Раньше как-то мысль о нем никогда не всплывала: так, жил когда-то давно по соседству угрюмый дикий пес, Паней звали.
Написала наудачу в Лубяново: «Давно не виделись, как-то живы?» В конце про Паню спрашиваю. Ответили мне — бухгалтер и корректорша из местных — подробно и скоро, будто и не было стольких лет и у каждого своей жизни: что то-то и то-то делают, детей хороших растят. Наш тогдашний завотделом в газете Ваня Симцов теперь большой человек здесь, привет передает. Строится Лубяново, совсем городом стало. Дорогу до Комлева надежную положили, есть кафе, Дом культуры, универмаг. Про пса Паню ничего не написали. Пропустили, может, или не вспомнили. И не просить же немолодых и занятых людей, чтобы специально о нем узнавали…
Но сначала несколько слов о самом Лубянове — случайном, неприкаянном, не очень даже и счастливом, но памятном для всех нас, потому что совпало с самой ранней юностью, строгим и горячим товариществом и немалым делом.
Было Лубяново тихим и позабыто дальним селом среди картофельных полей и синих боров у горизонта, на границе непрорубных и неезженых лесов, где охотник Тургенев когда-то беседовал с Хорем и Калинычем. Как вдруг неожиданно при перекройке карты области стало Лубяново районным центром и теперь срочно дорастало до этого нового титула, учреждало и заполняло штаты: райздрава, собеса, редакции с типографией, «Сельхозтехники» и райфо. Стекались в новый райцентр приезжие. Было Лубяново селом из нескольких улиц, с одной бревенчатой школой и больницей, складом и церковью, все обок, на горке. В основном с гужевым транспортом по плывучим глинистым дорогам. Командировку в ближайший пункт, в деревню и лесхоз Ягодное, брали на несколько дней, чтобы уж взять газетного материала на месяц-два вперед, пока не зарядили над Лубяновом дожди, и тогда уж никуда в районе не добраться до первых хрупких гололедов… Разве что на проворном райкомовском «газике» с приставленным к нему для надежности легким трактором.
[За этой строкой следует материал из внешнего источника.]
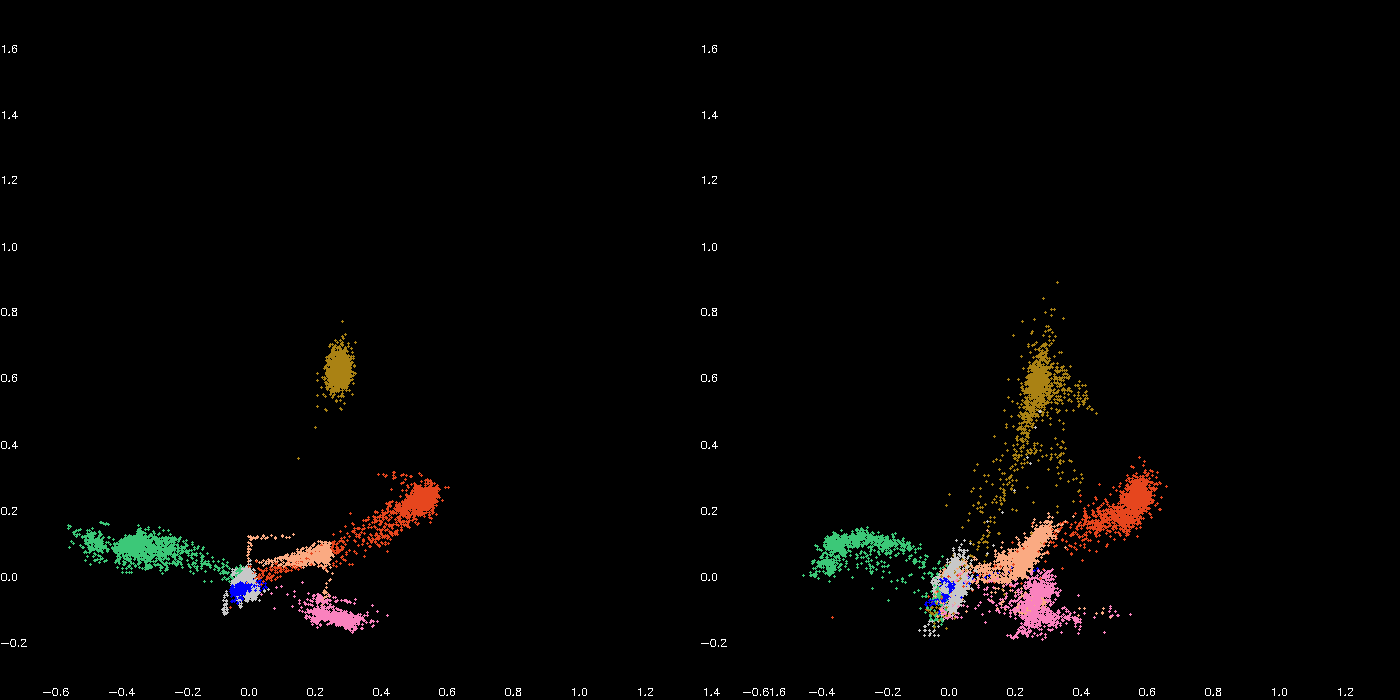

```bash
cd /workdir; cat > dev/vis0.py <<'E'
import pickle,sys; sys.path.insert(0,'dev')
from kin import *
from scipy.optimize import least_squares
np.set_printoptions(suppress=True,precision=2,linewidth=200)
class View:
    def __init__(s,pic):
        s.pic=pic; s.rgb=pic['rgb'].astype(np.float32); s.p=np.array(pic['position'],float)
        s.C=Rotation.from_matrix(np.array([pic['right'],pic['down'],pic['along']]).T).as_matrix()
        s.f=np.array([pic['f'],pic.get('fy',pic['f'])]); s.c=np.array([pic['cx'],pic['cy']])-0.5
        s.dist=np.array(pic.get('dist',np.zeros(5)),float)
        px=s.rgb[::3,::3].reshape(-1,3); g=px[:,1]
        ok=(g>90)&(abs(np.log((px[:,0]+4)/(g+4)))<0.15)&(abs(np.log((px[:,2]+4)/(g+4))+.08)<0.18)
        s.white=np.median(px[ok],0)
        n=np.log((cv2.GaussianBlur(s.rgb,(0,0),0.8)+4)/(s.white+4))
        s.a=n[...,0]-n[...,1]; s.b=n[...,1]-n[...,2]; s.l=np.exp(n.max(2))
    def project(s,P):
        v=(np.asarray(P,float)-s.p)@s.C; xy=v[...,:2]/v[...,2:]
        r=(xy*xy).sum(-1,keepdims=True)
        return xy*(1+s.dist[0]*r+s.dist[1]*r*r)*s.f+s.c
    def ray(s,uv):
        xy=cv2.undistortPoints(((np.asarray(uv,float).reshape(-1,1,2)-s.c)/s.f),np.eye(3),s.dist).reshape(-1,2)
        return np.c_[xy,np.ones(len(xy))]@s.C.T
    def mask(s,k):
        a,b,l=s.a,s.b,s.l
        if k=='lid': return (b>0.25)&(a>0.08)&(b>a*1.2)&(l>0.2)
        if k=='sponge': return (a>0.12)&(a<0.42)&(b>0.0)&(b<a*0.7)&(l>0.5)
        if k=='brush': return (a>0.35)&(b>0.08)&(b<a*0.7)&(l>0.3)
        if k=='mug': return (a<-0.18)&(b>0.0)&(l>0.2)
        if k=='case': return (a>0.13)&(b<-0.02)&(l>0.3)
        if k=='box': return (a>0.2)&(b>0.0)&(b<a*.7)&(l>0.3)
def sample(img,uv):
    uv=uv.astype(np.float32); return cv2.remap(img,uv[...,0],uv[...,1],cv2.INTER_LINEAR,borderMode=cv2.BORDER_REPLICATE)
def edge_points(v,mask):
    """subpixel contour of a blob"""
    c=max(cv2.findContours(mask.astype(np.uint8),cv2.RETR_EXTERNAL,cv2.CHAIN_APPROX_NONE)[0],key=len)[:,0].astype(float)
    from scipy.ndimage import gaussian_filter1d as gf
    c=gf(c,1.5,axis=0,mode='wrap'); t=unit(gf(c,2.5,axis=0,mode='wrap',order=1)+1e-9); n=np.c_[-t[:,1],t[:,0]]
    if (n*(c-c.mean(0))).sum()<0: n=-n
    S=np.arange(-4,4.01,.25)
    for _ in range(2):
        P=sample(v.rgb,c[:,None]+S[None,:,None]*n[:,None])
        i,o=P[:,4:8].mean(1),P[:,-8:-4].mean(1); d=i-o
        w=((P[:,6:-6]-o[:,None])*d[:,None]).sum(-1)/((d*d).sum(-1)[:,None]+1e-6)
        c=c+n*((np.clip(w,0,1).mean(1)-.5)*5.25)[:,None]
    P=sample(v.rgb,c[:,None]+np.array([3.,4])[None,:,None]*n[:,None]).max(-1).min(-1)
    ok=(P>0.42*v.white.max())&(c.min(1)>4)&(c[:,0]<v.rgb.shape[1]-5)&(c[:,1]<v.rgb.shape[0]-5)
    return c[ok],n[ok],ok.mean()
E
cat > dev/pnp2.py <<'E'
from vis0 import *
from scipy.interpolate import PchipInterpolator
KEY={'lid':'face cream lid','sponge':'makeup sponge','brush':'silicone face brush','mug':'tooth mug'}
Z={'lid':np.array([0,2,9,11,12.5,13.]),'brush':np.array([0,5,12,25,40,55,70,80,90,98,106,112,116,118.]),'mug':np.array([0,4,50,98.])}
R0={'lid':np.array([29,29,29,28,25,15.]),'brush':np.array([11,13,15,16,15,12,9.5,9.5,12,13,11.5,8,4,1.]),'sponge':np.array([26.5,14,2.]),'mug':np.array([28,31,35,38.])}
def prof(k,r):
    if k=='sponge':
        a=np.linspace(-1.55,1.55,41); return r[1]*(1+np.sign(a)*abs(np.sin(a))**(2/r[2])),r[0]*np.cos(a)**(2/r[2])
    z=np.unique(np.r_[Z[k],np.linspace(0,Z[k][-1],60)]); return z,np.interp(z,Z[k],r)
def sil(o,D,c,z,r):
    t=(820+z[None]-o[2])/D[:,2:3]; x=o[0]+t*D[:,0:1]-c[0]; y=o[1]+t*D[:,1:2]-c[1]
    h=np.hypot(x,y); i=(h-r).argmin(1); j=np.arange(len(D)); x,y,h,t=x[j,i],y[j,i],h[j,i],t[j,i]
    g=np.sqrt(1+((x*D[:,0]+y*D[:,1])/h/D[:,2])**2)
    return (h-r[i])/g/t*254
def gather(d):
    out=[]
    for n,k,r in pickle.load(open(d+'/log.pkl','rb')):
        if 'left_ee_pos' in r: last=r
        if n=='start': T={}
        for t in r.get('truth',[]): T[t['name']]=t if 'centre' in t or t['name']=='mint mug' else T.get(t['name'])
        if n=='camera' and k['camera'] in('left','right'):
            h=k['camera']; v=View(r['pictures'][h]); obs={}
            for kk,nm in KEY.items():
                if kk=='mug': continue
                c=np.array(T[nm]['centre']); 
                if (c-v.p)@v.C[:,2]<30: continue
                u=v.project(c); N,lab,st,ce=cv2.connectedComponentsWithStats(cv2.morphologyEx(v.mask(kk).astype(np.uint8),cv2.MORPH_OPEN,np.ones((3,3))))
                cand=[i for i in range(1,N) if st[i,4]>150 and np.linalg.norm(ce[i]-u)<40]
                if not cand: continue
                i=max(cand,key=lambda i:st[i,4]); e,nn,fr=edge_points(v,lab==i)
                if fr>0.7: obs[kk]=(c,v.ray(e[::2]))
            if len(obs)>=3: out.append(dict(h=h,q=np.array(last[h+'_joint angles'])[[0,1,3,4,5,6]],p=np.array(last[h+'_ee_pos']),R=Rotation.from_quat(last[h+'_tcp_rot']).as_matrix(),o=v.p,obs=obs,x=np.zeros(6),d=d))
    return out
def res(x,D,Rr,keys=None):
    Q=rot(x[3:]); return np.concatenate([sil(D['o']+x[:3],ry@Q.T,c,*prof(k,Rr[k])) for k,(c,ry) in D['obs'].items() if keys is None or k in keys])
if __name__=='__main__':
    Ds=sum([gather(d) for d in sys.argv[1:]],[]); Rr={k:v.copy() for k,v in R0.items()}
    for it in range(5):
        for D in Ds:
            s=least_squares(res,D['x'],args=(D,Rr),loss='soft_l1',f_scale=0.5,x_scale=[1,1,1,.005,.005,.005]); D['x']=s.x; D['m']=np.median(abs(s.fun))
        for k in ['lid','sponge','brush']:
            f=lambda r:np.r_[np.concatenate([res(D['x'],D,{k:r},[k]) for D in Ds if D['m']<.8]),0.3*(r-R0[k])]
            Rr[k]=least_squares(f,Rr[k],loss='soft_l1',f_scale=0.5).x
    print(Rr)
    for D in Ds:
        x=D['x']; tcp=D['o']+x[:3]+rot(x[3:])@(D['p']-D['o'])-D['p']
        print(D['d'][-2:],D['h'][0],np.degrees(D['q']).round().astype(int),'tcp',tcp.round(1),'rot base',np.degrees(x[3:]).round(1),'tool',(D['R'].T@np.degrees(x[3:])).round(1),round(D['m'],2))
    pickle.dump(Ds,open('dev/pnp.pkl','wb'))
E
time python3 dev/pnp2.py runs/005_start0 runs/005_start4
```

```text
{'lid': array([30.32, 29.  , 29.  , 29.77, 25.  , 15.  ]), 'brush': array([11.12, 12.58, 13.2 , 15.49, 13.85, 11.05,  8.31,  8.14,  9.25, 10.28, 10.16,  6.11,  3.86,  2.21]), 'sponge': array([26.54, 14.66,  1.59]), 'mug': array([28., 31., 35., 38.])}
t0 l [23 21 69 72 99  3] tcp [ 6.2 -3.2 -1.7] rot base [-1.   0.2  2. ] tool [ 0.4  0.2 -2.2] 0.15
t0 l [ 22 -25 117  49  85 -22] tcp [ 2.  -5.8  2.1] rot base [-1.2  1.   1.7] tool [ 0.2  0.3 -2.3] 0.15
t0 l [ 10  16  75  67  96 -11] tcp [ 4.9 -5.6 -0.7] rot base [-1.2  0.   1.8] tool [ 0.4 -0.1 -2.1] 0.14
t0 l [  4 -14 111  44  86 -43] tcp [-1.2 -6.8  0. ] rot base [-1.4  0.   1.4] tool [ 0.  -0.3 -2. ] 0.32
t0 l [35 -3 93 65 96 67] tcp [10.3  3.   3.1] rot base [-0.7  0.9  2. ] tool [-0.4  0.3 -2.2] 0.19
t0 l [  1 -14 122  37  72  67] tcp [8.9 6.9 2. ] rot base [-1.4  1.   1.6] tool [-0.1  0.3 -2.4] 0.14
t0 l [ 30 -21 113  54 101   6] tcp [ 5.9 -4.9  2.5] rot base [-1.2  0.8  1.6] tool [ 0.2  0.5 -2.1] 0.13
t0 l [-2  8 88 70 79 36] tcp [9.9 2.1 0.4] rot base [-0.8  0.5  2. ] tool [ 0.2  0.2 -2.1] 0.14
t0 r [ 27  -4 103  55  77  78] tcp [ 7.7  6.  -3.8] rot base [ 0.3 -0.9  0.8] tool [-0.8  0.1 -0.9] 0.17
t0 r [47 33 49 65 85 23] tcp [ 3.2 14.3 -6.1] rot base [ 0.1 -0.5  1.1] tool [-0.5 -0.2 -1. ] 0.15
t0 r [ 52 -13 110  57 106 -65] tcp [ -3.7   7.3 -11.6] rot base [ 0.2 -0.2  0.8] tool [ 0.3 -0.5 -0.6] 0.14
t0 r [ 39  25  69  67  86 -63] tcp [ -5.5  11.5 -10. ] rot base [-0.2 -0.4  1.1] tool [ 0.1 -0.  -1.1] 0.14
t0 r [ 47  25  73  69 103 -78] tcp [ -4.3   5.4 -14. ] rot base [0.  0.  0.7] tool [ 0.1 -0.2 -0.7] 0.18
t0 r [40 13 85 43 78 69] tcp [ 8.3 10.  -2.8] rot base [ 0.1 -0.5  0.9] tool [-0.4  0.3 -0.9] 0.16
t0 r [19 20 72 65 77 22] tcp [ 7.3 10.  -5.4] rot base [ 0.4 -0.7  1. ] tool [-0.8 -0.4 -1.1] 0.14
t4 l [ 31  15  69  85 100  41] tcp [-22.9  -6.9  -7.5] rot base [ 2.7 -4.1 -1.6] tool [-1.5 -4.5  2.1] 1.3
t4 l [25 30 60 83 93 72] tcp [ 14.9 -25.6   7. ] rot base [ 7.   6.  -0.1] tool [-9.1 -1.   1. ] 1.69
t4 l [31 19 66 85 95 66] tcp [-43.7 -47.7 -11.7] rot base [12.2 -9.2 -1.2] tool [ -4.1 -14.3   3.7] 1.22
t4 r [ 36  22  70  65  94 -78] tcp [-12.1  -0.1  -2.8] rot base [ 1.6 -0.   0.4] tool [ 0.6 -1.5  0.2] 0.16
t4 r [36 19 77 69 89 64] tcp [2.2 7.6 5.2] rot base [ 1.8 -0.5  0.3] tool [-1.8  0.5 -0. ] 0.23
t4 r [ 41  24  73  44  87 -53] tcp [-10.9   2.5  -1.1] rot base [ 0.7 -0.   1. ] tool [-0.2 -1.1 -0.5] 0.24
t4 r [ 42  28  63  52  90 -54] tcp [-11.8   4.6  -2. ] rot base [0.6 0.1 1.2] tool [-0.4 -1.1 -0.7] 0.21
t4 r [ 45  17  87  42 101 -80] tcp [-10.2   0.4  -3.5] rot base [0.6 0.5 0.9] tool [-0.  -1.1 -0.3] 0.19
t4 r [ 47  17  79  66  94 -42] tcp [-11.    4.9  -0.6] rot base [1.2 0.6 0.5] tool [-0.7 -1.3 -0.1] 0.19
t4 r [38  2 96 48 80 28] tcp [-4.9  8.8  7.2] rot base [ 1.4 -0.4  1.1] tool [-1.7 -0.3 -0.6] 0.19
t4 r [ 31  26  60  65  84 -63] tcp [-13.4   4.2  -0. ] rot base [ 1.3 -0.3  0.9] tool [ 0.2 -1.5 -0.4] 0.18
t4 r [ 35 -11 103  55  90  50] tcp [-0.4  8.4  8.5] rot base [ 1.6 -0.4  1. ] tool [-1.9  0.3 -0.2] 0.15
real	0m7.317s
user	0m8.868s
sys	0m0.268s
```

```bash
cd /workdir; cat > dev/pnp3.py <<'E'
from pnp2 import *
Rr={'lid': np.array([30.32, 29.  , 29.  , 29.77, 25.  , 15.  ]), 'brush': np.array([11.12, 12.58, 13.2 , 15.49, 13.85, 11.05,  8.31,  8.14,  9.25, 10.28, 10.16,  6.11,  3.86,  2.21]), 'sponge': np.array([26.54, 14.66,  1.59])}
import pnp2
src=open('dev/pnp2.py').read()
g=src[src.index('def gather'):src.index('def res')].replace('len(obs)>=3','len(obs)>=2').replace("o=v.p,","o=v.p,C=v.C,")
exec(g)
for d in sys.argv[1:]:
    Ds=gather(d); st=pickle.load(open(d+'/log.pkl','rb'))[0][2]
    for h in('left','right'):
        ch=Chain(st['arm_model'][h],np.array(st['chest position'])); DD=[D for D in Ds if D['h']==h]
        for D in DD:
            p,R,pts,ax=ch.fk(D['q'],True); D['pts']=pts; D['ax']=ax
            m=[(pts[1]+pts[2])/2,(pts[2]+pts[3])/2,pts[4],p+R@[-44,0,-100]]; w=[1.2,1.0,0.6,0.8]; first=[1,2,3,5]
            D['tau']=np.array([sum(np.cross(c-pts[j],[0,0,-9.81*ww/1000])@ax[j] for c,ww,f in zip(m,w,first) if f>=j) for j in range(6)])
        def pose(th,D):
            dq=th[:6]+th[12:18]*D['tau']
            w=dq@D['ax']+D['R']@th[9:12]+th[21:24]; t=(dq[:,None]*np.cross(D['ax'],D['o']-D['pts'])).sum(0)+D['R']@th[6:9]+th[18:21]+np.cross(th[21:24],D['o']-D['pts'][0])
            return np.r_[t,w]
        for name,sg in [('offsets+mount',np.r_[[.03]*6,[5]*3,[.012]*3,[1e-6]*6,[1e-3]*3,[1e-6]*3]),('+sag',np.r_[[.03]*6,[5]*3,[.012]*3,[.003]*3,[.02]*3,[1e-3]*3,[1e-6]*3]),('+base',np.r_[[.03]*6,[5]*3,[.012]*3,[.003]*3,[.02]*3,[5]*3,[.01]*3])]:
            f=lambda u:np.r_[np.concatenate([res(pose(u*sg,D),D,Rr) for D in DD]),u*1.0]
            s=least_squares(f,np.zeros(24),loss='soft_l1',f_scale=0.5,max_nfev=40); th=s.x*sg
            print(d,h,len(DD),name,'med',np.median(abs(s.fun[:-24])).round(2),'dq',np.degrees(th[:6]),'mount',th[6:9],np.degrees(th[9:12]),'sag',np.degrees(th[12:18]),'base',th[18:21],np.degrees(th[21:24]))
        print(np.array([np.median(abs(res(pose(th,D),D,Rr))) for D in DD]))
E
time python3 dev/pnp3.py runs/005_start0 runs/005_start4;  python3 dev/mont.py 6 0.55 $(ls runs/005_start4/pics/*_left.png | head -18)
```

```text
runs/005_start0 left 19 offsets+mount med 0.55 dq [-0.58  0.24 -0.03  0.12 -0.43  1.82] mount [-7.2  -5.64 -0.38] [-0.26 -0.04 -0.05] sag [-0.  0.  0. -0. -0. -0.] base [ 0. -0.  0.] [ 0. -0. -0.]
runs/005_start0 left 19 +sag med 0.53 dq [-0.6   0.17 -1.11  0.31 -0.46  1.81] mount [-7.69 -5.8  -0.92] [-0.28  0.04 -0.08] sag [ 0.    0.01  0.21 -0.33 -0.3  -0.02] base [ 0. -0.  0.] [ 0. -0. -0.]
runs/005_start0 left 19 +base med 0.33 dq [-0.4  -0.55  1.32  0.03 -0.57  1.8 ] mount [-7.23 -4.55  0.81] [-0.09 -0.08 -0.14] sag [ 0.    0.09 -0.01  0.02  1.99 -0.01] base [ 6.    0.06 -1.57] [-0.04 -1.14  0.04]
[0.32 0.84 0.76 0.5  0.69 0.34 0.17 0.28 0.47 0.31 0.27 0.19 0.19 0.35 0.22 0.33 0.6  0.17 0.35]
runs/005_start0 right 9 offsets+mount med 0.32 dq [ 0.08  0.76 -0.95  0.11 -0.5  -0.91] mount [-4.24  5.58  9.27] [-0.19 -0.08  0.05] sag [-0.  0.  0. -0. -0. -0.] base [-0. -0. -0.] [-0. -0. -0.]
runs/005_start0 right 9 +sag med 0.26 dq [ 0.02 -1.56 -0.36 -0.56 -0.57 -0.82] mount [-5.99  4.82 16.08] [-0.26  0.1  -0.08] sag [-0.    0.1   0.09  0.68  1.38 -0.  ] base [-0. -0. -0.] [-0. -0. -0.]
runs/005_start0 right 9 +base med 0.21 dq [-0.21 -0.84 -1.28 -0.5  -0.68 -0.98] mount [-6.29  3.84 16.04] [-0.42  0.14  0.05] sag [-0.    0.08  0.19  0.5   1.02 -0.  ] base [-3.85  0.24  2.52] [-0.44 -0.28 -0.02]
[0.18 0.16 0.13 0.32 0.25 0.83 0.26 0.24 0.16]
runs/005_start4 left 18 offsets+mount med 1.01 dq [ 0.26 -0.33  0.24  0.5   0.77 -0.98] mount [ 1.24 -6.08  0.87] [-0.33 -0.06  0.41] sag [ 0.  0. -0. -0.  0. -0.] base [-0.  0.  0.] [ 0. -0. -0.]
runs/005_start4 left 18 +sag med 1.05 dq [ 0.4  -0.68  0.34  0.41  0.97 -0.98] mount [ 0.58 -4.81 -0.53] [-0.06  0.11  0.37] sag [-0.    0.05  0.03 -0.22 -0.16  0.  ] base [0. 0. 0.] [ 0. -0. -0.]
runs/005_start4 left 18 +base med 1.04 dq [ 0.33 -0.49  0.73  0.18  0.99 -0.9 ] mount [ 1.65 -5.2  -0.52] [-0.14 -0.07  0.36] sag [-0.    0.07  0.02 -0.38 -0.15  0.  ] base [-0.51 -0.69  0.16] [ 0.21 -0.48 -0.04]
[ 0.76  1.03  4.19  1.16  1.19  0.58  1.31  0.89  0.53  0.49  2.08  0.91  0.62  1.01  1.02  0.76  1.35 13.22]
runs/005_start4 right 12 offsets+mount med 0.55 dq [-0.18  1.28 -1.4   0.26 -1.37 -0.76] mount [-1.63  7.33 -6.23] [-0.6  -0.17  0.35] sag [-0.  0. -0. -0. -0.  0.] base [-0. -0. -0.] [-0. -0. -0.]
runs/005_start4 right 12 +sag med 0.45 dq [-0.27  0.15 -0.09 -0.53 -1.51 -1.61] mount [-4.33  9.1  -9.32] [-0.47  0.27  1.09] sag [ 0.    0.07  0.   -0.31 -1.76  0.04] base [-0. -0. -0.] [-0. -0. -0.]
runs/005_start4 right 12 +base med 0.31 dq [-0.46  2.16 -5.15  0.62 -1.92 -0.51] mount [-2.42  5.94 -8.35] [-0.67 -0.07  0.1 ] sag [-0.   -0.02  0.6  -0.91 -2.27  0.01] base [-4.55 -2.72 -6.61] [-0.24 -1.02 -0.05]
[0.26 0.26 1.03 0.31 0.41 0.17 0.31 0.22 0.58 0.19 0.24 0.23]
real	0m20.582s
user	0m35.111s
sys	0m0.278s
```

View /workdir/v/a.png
Но свободное место в райкомовском «газике» находилось нечасто. И тогда приезжие литсотрудники, совсем неуместные и бесприютные по убродной лубяновской непогоде в легких городских плащах и без резиновых сапог, и полный энтузиазма местный актив из недавних грамотных десятиклассников, все слонялись без дела. Играли в шахматы, тяжко бацали под дождем в волейбол без сетки на насыпанной щебеночной площадке под окнами редакции и составляли пространные литературные полосы, развороты и приложения — с размахом, на квартал вперед! А трое известных поэтов областного масштаба и я, известная среди них ценительница, тщательно скрывавшая свои неполные шестнадцать лет, заседали в дымной лубяновской чайной или в хозяйственной комнате переполненного Дома приезжих, и речь шла о судьбах поэзии.
Но постепенно все улеглось. Газетчики расселились постояльцами к местным хозяевам. А наш редактор, выпускник МГУ Вадим Петров, даже получил отдельную квартиру в строительном блочном бараке. К нему, накинув по утру кое-чего от дождя поверх маек, сотрудники сбегались пить кофе, грезить вслух и пререкаться до полудня на планерках. Наша щеголевато интеллектуальная жизнь била ключом и, как всякое бивачное существование, при внешней несобранности была на самом деле довольно устойчивой.